Time and again, we have seen that some of the popular and useful apps we use regularly share our personal data with big companies or businesses out there, so that they can target us better when it comes to ads. And pretty much the same case happened with the Flo App, which was one of the most trusted health apps for women out there. But it all came crashing down, and now we’re seeing this Flo App lawsuit in action. And if you don’t know what the makers of this app are being accused of, then just keep on reading to find out some crucial details of this case.
What Is Flo Health?
Flo Health is an application for a mobile phone that assists its users in keeping records of their menstruation cycles, ovulation periods, fertility data, etc. With more than 165 million downloads, mainly in the United States, one can say that a substantial number of people have counted on it for their personal and private tracking.

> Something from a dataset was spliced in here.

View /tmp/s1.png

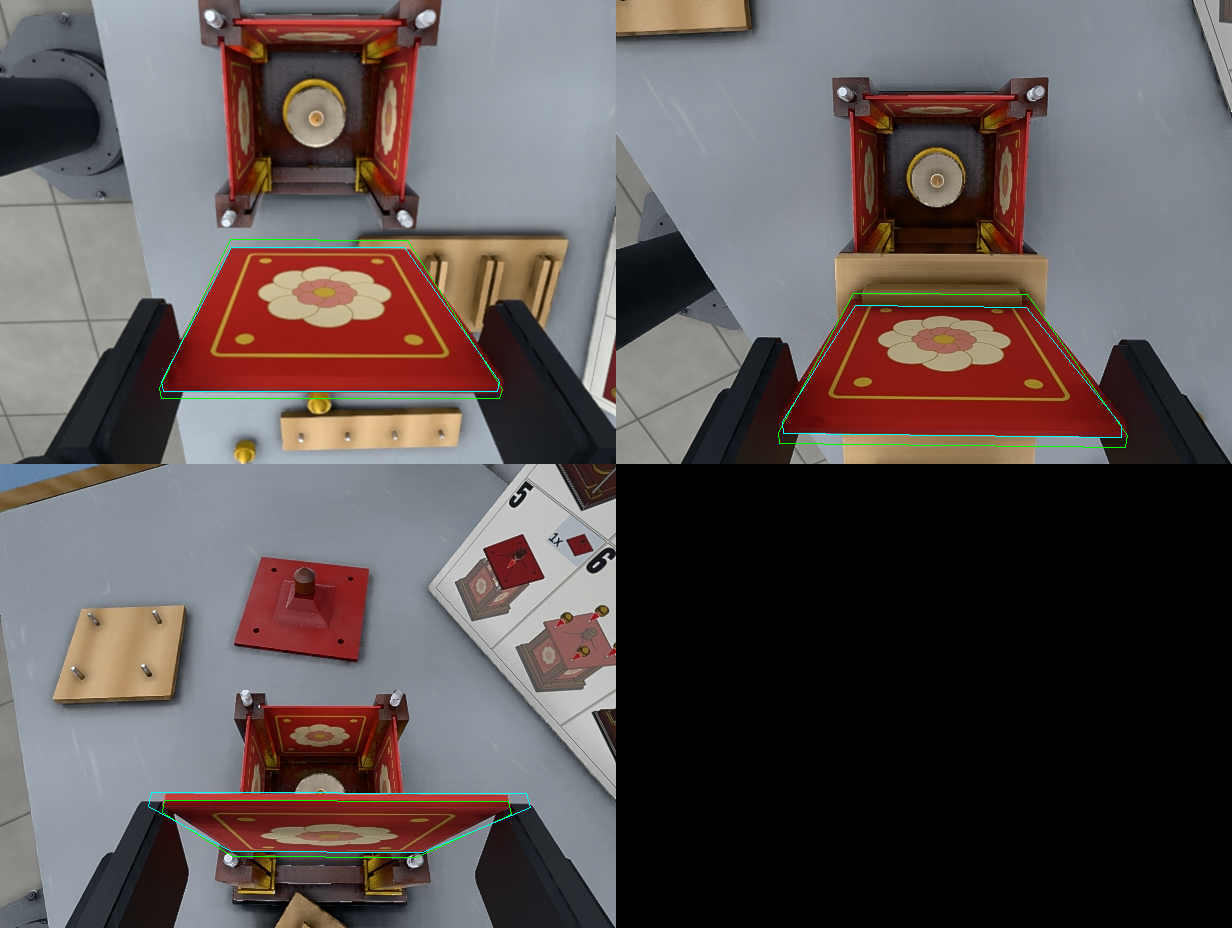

The app purported to protect user information and remain confidential. Nevertheless, investigative disclosures indicated that Flo was secretly transmitting sensitive medical information to external, aka third-party businesses, for example, the dates of periods, the tracking of fertility, the recording of sexual activities, the release of mood-related inputs, besides some other data, to companies such as Meta (Facebook) and Google. Without their knowledge, the users were being exploited for ad targeting and data analysis, although their consent was not given.
Which Laws Were Involved?
Several privacy laws came into play when this lawsuit unfolded. Here are the key ones:
- Stored Communications Act (SCA): Protects digital communications and stored user data.
- California Confidentiality of Medical Information Act (CMIA): Safeguards medical data for California residents.
- California Invasion of Privacy Act (CIPA): Prevents unauthorized access or sharing of personal information.
The users, who sued Flo, are in the plaintiffs’ overall group, and they stated that Flo is the cause of these regulations being violated due to passing the data to third parties while assuring users that their private data would not be shared without their consent.
How Did It All Start?
Flo’s secret data-sharing practices were uncovered by a Wall Street Journal investigation in 2019. This led the U.S. Federal Trade Commission (FTC) to step in, conduct an inquiry, and subsequently reach an agreement in 2021 to be reached. The company promised to halt such operations but didn’t acknowledge any fault.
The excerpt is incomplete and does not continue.